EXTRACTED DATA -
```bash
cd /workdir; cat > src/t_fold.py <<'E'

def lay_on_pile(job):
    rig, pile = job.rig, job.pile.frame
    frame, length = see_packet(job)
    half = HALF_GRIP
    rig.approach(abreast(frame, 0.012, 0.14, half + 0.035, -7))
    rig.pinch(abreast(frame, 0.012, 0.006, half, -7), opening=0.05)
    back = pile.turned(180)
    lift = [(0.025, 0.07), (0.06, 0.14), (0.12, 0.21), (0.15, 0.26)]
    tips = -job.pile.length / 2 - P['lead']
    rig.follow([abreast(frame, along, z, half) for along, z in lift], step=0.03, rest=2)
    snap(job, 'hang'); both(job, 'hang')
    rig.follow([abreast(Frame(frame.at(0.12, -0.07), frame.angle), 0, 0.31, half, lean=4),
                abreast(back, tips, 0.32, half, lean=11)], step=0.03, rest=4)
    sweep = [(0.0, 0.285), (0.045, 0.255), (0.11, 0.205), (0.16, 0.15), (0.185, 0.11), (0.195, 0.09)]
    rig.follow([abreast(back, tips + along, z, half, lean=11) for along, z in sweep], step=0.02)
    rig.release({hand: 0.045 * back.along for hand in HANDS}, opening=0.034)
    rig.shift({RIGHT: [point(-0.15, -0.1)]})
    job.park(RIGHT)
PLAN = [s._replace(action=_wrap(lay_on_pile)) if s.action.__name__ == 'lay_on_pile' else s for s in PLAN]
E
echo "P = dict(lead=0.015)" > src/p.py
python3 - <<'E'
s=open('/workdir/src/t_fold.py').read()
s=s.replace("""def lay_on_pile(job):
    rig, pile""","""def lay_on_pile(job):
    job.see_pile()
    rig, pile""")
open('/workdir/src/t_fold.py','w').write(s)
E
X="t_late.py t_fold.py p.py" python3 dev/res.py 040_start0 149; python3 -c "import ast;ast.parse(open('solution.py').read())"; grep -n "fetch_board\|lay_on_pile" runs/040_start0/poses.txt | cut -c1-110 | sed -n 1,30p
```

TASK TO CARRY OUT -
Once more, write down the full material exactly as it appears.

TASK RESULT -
```bash
cd /workdir; cat > src/t_fold.py <<'E'

def lay_on_pile(job):
    rig, pile = job.rig, job.pile.frame
    frame, length = see_packet(job)
    half = HALF_GRIP
    rig.approach(abreast(frame, 0.012, 0.14, half + 0.035, -7))
    rig.pinch(abreast(frame, 0.012, 0.006, half, -7), opening=0.05)
    back = pile.turned(180)
    lift = [(0.025, 0.07), (0.06, 0.14), (0.12, 0.21), (0.15, 0.26)]
    tips = -job.pile.length / 2 - P['lead']
    rig.follow([abreast(frame, along, z, half) for along, z in lift], step=0.03, rest=2)
    snap(job, 'hang'); both(job, 'hang')
    rig.follow([abreast(Frame(frame.at(0.12, -0.07), frame.angle), 0, 0.31, half, lean=4),
                abreast(back, tips, 0.32, half, lean=11)], step=0.03, rest=4)
    sweep = [(0.0, 0.285), (0.045, 0.255), (0.11, 0.205), (0.16, 0.15), (0.185, 0.11), (0.195, 0.09)]
    rig.follow([abreast(back, tips + along, z, half, lean=11) for along, z in sweep], step=0.02)
    rig.release({hand: 0.045 * back.along for hand in HANDS}, opening=0.034)
    rig.shift({RIGHT: [point(-0.15, -0.1)]})
    job.park(RIGHT)
PLAN = [s._replace(action=_wrap(lay_on_pile)) if s.action.__name__ == 'lay_on_pile' else s for s in PLAN]
E
echo "P = dict(lead=0.015)" > src/p.py
python3 - <<'E'
s=open('/workdir/src/t_fold.py').read()
s=s.replace("""def lay_on_pile(job):
    rig, pile""","""def lay_on_pile(job):
    job.see_pile()
    rig, pile""")
open('/workdir/src/t_fold.py','w').write(s)
E
X="t_late.py t_fold.py p.py" python3 dev/res.py 040_start0 149; python3 -c "import ast;ast.parse(open('solution.py').read())"; grep -n "fetch_board\|lay_on_pile" runs/040_start0/poses.txt | cut -c1-110 | sed -n 1,30p
```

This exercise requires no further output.